More stuff on incest: is it “impossible” and, if so, what does this mean? The case of incest is parallel to social repression as a whole: “that is what you wanted!” (162). The developing account of incest seems to be an example of how the disjunctions or debts in primitive society (and surplus values of code) develop (plus, minus signs etc.).
Now let’s talk about “territorial representation” in the primitive socius. The representation of desire is also the equivalent of its non-codability, its non-representability, its negative. Thus the socius represents its own limits: “the repression of this limit is possible only to the extent that the representative itself undergoes a repression” (164). Oedipus represents the limit of the socius. At the end of this section, we get the three kinds of territorial representation: “the repressed representative, the repressing representation, and the displaced represented” (166). Well, that clears that up.
3.4: Psychoanalysis and Ethnology
Slow down, folks! Oedipus isn’t on the scene quite yet. We’ll have to wait for the frameworks of familialism established by psychoanalysis. At the primitive stage, social and familial relations are simply far too fluid and complex for such a rigid structure as Oedipus. It is false to equate primitive cures with psychoanalysis. In fact, such cures actually constitute “schizoanalysis in action” (167). Victor Turner gives us a great example of this. D&G show how the story of K, which seems Oedipal to us at first, is anything but. Oedipus is analyzed in a colonial context here, regulating reproduction for the empire. However, for D&G, the colonized represent a “typical example of resistance to Oedipus” (169). Cool quote:
Oedipus is something like euthanasia with ethnocide. The more social reproduction escapes the members of the group, in nature and in extension, the more it falls back on them, or reduces them to a restricted and neuroticized familial reproduction whose agent is Oedipus (169).
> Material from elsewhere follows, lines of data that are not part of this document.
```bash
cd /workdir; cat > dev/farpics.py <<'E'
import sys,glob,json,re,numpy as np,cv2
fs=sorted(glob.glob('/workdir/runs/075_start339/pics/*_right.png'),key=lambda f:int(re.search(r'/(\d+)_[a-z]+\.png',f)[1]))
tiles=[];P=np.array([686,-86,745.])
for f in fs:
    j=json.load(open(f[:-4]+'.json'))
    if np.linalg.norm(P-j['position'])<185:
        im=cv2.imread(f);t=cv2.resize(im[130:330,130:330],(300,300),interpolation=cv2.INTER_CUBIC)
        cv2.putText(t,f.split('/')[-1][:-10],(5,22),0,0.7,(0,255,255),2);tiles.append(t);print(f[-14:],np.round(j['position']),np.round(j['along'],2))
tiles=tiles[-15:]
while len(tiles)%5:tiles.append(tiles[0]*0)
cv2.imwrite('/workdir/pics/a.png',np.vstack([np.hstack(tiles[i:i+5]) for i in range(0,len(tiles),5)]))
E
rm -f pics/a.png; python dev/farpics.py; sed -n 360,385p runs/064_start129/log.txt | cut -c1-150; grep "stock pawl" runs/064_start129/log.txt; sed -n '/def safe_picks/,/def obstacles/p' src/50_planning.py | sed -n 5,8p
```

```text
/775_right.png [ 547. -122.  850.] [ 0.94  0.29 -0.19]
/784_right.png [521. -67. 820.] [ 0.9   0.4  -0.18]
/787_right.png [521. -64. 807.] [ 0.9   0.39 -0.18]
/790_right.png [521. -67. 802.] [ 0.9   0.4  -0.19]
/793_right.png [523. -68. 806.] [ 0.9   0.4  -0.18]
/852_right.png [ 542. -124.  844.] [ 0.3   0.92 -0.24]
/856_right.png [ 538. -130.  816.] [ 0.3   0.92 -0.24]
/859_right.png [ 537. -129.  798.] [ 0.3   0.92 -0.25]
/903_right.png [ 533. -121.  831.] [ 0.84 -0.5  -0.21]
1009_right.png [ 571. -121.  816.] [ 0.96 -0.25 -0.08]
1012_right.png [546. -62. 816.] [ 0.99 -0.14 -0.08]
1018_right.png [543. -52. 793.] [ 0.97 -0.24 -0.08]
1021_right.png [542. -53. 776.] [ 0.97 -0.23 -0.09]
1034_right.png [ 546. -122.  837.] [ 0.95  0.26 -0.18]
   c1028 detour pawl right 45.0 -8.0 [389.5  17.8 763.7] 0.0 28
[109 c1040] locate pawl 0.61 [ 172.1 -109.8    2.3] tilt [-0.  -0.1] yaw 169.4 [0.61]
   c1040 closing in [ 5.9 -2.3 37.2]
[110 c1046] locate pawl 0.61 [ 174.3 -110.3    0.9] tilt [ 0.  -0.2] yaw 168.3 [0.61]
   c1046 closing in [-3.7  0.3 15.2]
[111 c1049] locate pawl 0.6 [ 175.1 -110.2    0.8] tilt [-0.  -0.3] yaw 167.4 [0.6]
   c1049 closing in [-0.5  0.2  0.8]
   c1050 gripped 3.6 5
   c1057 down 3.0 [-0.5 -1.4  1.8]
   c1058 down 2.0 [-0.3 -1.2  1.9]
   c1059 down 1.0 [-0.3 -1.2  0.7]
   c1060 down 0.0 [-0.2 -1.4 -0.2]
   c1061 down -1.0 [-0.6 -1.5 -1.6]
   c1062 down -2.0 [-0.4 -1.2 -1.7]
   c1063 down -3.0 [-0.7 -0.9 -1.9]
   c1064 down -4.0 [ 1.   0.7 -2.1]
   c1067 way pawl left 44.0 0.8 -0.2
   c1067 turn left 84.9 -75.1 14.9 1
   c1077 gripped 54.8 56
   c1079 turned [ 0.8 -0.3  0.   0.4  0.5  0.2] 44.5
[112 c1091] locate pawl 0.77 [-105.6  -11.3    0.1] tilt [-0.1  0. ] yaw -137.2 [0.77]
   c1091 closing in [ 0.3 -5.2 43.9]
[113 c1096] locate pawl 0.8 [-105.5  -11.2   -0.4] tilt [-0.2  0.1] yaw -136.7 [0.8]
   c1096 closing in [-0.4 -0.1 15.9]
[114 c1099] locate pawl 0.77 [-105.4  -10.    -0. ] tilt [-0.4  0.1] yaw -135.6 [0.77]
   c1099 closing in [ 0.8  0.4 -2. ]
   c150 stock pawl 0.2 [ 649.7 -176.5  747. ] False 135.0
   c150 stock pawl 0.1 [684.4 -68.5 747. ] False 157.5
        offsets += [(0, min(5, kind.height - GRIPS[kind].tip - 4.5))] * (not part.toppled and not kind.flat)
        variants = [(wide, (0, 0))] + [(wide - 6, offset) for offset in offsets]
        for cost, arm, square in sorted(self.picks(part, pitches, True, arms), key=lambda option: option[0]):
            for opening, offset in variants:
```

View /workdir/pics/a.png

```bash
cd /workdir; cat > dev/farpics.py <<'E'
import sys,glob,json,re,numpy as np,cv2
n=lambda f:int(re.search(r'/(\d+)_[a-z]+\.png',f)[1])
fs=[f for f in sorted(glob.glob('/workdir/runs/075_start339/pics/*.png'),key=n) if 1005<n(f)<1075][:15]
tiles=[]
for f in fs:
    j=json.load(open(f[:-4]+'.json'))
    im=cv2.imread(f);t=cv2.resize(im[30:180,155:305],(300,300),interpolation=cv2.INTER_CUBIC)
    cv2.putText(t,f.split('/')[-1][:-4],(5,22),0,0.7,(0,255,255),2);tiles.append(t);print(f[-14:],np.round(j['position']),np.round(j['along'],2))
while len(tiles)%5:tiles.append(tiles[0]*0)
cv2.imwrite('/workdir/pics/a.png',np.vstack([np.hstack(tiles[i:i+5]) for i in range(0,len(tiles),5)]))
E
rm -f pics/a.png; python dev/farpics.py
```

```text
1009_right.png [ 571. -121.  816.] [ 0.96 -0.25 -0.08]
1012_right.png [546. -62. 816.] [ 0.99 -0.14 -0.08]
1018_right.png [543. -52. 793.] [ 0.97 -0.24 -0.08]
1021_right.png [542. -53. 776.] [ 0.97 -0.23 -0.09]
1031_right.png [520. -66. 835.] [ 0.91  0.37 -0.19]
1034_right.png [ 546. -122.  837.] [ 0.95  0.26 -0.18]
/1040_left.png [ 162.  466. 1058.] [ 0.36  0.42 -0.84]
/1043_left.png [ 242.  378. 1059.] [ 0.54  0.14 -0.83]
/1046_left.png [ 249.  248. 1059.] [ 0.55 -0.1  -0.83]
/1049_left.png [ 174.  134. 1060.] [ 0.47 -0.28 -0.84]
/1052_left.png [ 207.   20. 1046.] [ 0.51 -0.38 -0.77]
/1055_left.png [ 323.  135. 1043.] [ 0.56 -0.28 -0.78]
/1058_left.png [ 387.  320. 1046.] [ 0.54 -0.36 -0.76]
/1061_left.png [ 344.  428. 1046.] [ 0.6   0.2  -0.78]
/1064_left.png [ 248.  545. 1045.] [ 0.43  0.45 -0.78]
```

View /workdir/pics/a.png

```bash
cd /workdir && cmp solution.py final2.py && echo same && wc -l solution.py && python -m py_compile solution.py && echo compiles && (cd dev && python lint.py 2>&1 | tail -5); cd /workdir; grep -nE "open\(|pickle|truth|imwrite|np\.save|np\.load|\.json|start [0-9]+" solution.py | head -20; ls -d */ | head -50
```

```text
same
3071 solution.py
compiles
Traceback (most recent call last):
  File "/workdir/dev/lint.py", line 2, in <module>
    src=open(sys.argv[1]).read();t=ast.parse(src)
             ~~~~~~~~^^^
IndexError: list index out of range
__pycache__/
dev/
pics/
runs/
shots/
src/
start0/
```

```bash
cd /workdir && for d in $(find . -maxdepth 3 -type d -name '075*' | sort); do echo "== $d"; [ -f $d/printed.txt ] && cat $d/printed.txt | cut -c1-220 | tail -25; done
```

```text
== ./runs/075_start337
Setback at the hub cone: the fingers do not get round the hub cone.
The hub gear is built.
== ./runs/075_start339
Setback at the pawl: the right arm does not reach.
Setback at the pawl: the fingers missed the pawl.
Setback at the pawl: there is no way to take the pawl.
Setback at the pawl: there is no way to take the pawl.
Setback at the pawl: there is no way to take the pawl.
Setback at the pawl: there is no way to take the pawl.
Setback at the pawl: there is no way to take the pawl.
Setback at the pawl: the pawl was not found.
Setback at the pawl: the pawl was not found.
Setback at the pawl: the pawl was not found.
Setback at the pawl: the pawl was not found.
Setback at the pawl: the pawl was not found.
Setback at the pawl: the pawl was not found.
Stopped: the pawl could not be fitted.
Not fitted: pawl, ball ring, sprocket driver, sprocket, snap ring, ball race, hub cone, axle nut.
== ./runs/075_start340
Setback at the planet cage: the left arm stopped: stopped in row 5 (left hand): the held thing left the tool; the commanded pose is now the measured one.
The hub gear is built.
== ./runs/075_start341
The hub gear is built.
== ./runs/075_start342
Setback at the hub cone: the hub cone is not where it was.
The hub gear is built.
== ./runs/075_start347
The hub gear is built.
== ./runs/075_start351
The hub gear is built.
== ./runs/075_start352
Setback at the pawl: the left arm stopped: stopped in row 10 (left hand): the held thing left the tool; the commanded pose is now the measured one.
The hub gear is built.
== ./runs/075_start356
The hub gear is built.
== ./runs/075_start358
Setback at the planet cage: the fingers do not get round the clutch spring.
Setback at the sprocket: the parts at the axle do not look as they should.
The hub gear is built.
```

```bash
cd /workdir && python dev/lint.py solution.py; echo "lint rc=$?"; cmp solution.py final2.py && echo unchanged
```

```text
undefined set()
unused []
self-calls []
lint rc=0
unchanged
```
People often try to find Oedipus in these colonial contexts, but the examples are always spurious. Another cool quote:
Oedipus is always colonization pursued by other means, it is the interior colony, and we shall see that even here at home, where we Europeans are concerned, it is our intimate colonial education (170).
Psychoanalysts try to divest the colonized of their traditional norms, but couldn’t it be said that Oedipus is merely our own traditional norm? Again, Oedipus presupposes the prohibition of incest; Oedipus does not result from this prohibition. Let’s talk about whether Oedipus is universal. The answer: maybe: “In reality, [Oedipus] is universal because it is the displacement of the limit that haunts all societies, the displaced represented that disfigures what all societies dread absolutely as their most profound negative: namely, the decoded flows of desire” (177).